Big water, four wheel drive, and--if you look closely--medical assistance, all at the ready.

 Emergency services are inefficient by nature. We can't just rent out equipment we need for a certain incident at a certain time, because emergencies don't call in to schedule themselves. Last year we didn't get such terrible snowstorms that we needed both our four wheel drives just to get out of the station. Next year, we might have half a dozen such storms. Tomorrow we might have a car fire that's out on arrival, or we might need our foam equipment for an overturned gasoline tanker, or we might send a brush truck to aid a neighboring department at a field fire, or we might have to extricate five people from a car crushed beneath a semi. Or none of those. Or all.

It's our job to continually improve our department; to leave it better than when we walked through the firehouse door. To keep it from falling behind again.

Which takes people, as well as the right equipment.

 I don't know how long I'll be there for that.

This is not a "woe is me" post; I've had a good run. But I've had some problems with energy-sucking pain in recent years, some of it chronic, some of it of the "ouch! I'm dying right now!" variety. Ironically, it started when I hurt my spine at a fire in the 80s, and was exacerbated (get your mind out of the gutter and look it up) when I pulled a back muscle at an accident scene. (Fun fact: Trying to hide your pain instead of immediately seeking treatment is stupid.)

Some days I can fight fire; most days I can do something; some days I lay whining on the couch, like a man-flu victim.

In recent years I've floated the idea of being just the safety officer, at least on bad pain days, since that job can be done without a great deal of manual labor. Turn off utilities, check air quality, monitor hazardous operations, things of that nature.

Blue helmet = Safety Officer. Well, on our department, anyway.

After all, a safety officer should be present at every major emergency scene, and a lot of smaller ones. The first time I took action as safety officer, it was just a wildland fire. (Okay, it was a really big one, but still.) Somebody needs to take care of that stuff, especially as firefighters tend to be the go get 'em type.

All I have to do is discipline myself not to haul a hose into the building on my bad days. Lately, as the bad days increase, I've been thinking I could do that ... um, not do that.

 But like all volunteer departments, we're undermanned. The question is, can I be useful enough in that supporting role, even if it's just keeping a head count or helping with water supply, when we don't have enough people as it is? Can't my being there be at least of a little help, even when I can't throw an air pack on?

Mostly I'm just thinking out loud, here, motivated by the turn of another year. All that is a question for the Chief and the fire board, not something I can decide on my own. But I'm starting to think it's that or retirement, and I do like to be useful.

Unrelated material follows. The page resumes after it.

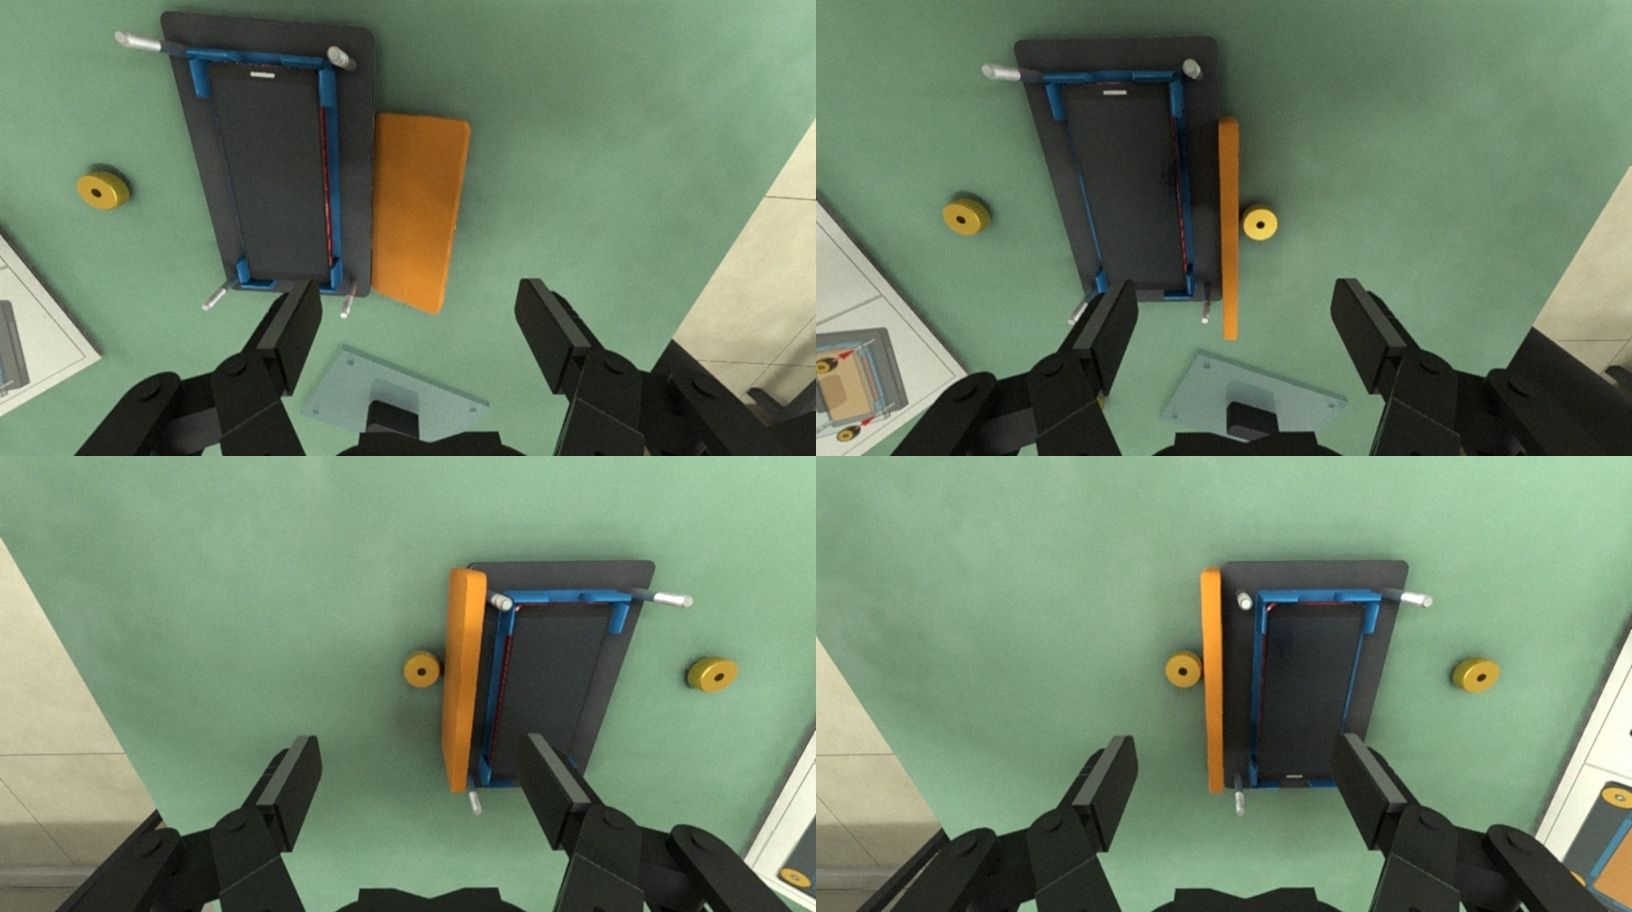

Of course, there's always fund-raising through the writing of books, in which my wife and I are both engaged as we speak. But, like an old fire horse, I'll always want to gallop to the scene. Mostly I'm writing this because--maybe also like that old fire horse, if it could talk--seeing that anniversary come up started me waxing nostalgic again. I guess old firefighters never die: They just start telling war stories.


This one, and another one in progress.